Last year, a chapter of Pi Lambda Phi, a fraternity founded at Yale in 1895 to counter the racial exclusivity of the era, sprang up on campus.

Randal Seriguchi, vice president of the historically black National Pan-Hellenic Council, said change is overdue.

"This is time to wake up," he said.

EFFECTS OF PROP 2

Averbuch might appear an unlikely candidate to usher in a new era of campus diversity: a white native of West Bloomfield, he wore a backward Michigan baseball cap, a polo shirt and a single earring in his left lobe during an interview last week.

But that's the role he has found himself in.

Last Monday, Averbuch was inaugurated as president of the Interfraternity Council, the University's largest governing Greek body. Over the next year, he will direct the council through the aftermath of Proposal 2, a ballot initiative that banned the use of affirmative action by public institutions in Michigan. The passage of similar initiatives in Washington and California has led to dramatic declines in minority enrollment at those states' flagship public universities.

Two days before he took office, Averbuch reflected on the Halloween party's success in the dim orange light of the Michigan Union basement.

"All of our big parties in the past have been the same," he said. "A lot of people, dancing - it was like going through the routines. When there's new people, people get excited to go out and make a new friend."

He sat about 15 feet away from the area in the Union that many call the "Black Hole" because of its perceived status as a meeting place for black students.

"Even though we're diverse, people think there's a lot of segregation," Averbuch said. But events like the last month's party, he said, can fix that.

"It's like integration," he said. "(People no longer say) it's one group of people over here, and one group of people over here."

In an interview two weeks earlier, Seriguchi was more explicit.

"The thing is that minority groups here tend to stay with each other," he said. "It's sort of a hesitant attitude on their part to expand their horizons.

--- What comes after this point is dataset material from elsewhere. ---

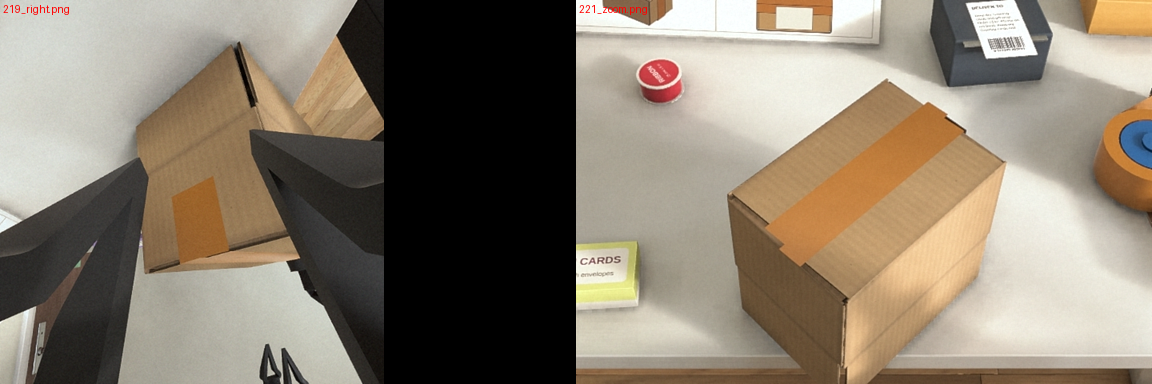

I think the Greeks could play a larger role in changing that."

The affirmative action ban has made these issues more immediate.

"It's crunch time now, game time," Seriguchi said, leaning forward in his seat. "People are seeing that now we definitely have a real thing against us."

A BRIEF HISTORY

No matter how good the intentions, cross-council coordination can be a thorny task.

Since the University's first two fraternities were founded in 1845, the Greek system has evolved into a complex and layered institution.

Today, it includes nearly 60 chapters and more than 2,000 members.

At its head are four councils, each defined by a specific set of chapters, mission statements and goals.